When someone sees a friend who’s recovered from a health crisis, it’s common to say, “You look better than ever.” It’s a nice thing to say and it might even be true, but it doesn’t acknowledge some of the most important parts of what the friend has been through, specifically the lessons learned from surviving life-threatening challenges.
The Radian Group has certainly never been on life support, but it had quite a scare in 2008 when the housing market collapsed. It is projected that private mortgage insurers will ultimately pay approximately $50 billion in claims as a result of the downturn. Half of the insurers in operation at the time have gone out of business. Radian’s own two-year default rate for flow insurance written from 2006 to 2008 nearly tripled compared to the previous five years. And like that friend with a health scare, it learned some very valuable lessons on its way back to being a healthy, thriving company.
According to Ted Hoffman—Radian’s executive vice president, general counsel, and corporate secretary—prior to the mid-2000s, the company had been operating under the typical cultural constraints of a large financial company. The crisis changed that.
Hoffman had just become general counsel in the middle of 2008 and immediately had to try to bring order to a chaotic time. This included making sure that decision makers understood the realities of the complex and potentially disastrous circumstances the company was facing. He also had to ensure that they stayed aware of the legal and regulatory requirements and responsibilities that went along with the options that were available for dealing with the chaos.
At the same time, Hoffman realized that the culture of the company had begun to change. In addition to doing what was required to maintain compliance, as well as the company’s survival, everyone was becoming more proactively, constructively, and collaboratively engaged.
Many companies became paralyzed during such times, but the new corporate spirit resulted in Radian being in a constant state of readiness for whatever situations arose. “The sand was shifting under our feet, so we adopted clear strategic objectives to establish a path forward,” Hoffman says. “Everyone made sure we were collectively prepared to respond to new opportunities at any given time.”

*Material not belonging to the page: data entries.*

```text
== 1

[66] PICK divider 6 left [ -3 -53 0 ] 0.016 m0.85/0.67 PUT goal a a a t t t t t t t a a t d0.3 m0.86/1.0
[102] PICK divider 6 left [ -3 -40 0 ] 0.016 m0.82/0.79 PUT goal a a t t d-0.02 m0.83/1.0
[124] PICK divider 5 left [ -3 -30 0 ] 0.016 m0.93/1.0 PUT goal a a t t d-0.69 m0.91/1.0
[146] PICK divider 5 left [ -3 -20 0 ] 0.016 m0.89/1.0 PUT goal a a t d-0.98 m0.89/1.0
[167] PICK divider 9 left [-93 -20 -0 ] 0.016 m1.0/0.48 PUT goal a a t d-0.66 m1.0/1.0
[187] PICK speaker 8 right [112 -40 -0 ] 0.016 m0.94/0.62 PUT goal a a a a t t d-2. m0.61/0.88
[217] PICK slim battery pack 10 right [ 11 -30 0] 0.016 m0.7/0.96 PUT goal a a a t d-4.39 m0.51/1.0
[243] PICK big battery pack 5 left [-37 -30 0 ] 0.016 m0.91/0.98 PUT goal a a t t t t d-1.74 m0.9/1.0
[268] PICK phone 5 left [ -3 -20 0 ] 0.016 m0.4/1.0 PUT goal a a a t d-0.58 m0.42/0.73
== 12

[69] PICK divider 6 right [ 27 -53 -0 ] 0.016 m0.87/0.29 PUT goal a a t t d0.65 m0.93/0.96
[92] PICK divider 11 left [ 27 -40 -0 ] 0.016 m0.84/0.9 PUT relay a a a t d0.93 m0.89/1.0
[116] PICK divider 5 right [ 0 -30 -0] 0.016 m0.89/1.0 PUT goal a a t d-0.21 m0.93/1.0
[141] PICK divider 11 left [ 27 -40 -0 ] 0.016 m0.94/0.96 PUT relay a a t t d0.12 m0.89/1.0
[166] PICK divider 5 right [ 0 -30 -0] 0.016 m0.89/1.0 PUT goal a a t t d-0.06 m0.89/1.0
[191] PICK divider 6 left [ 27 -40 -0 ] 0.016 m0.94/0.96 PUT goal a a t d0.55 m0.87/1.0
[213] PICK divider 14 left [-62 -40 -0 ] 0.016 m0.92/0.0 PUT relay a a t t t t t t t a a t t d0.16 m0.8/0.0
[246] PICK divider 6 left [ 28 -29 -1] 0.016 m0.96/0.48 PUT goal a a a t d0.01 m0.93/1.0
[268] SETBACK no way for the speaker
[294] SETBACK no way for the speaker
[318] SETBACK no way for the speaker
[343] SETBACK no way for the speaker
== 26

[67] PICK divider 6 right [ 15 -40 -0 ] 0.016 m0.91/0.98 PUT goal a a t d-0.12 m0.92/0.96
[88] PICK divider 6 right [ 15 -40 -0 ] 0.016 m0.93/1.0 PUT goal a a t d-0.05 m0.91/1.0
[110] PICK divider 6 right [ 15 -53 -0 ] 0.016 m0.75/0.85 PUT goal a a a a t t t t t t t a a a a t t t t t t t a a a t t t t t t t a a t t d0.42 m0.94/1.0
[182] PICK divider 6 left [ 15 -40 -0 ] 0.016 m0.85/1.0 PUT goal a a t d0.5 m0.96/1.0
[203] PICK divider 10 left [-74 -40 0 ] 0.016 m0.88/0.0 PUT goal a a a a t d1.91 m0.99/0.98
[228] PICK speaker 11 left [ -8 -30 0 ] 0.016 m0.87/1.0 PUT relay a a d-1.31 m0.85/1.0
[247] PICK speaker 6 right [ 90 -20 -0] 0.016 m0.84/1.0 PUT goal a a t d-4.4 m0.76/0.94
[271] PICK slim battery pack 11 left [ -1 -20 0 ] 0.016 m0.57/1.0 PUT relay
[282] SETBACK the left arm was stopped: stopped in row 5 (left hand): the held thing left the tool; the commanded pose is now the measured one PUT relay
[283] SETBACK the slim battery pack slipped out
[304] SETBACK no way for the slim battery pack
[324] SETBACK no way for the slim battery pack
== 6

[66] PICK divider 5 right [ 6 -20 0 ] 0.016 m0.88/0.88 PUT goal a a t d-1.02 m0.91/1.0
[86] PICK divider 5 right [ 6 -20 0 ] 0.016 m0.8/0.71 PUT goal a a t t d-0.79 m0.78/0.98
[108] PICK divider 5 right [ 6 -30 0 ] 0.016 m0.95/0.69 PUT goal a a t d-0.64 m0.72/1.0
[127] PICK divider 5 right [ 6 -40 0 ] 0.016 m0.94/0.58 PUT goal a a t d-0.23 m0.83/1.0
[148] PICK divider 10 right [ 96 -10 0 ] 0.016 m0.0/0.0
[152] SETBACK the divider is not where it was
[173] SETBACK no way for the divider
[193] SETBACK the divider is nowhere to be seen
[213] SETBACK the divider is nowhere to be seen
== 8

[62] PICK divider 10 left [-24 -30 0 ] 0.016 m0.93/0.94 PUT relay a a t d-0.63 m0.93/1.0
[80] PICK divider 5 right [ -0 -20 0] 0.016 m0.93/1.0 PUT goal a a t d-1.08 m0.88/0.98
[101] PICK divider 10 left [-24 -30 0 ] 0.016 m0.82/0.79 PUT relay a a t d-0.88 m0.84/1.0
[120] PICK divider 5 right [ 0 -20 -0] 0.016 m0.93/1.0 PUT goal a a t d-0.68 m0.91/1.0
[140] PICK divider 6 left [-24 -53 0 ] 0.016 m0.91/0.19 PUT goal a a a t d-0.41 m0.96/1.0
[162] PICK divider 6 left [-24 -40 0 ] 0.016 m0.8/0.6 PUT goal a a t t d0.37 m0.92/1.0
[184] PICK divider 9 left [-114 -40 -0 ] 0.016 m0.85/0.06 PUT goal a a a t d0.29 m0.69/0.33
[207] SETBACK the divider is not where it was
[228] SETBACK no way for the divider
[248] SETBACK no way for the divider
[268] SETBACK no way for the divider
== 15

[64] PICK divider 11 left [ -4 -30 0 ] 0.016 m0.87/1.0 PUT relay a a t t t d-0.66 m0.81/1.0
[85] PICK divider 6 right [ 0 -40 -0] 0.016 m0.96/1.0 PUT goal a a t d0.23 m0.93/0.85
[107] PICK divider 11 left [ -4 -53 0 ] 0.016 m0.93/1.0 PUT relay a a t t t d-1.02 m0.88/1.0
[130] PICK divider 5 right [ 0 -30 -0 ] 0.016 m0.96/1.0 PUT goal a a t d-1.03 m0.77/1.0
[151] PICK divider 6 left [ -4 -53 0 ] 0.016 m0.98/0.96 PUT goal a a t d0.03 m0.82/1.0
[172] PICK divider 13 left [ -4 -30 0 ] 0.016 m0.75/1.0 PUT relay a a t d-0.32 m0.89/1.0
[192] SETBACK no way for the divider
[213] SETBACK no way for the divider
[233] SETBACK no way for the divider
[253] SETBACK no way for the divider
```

Hoffman admits that the actions the company ultimately undertook “didn’t translate into many home runs.” But there were enough successes to steady the company’s course and create confidence and positive momentum. “We pursued everything that was within our control for handling core operations, liquidity, and capital management,” he says. “We explored so many alternatives that it became one of the most creative and innovative times in our history.”
One of the boldest decisions was making Radian’s financial guaranty business a subsidiary of Radian Guaranty Inc., its principal mortgage insurer. This provided more than $1 billion in statutory capital to the mortgage insurance business, which increased its chances for survival and return to profitability.
The financial crisis also forced the creation of a much more open corporate environment in which everyone was contributing ideas. Anyone—including the newly appointed general counsel—was encouraged to suggest alternatives and innovations. Hoffman describes the new culture as being passionate, flexible, and less hierarchical than most, with “a willingness to roll up your sleeves and get your hands dirty.”
Part of the bonding process that occurred during that time included finding ways to manage the ongoing stress. One way the legal department coped was making occasional excursions to find the best cheesesteak in south Philadelphia. “We had the kind of camaraderie that comes from going through a battle together,” Hoffman explains. “So as a group you find simple ways to boost morale and relieve the strain.”
The new corporate culture also bred a sense of confidence that the company can survive no matter what challenges it faces. This has led to a more proactive, energized stance in the market, such as Radian’s recent acquisition of Clayton Holdings, a provider of outsourced solutions to the mortgage and real-estate industries. Rather than cautiously enjoying a more stable economy and return to profitability, Radian chose to push forward, complement its core products, and launch a completely new business segment.
Hoffman points out that this is actually a continuation of the company’s ongoing commitment to building long-term stockholder value. It still identifies incremental market price objectives and then analyzes the best ways to achieve them. However, as a result of Radian’s experience during the crisis, more options and innovative approaches are now considered when mapping out the optimal means for reaching the company’s goals. “Basically we figure out where we want to be and then find the best ways to knock down obstacles that are in the way,” Hoffman says. “It seems simplistic, but we learned that simple and clear can often be the most effective ways to move forward.”
The approach is working. Radian’s market share, which had fallen below 17 percent during the worst of the crisis, was up to more than 22 percent in the second quarter of 2014. The company has also become the industry’s largest private mortgage insurer (based on insurance-in-force). It would appear that with its open, flexible, more responsive, and innovative culture in place, Radian is also well positioned to prosper for at least a few more generations.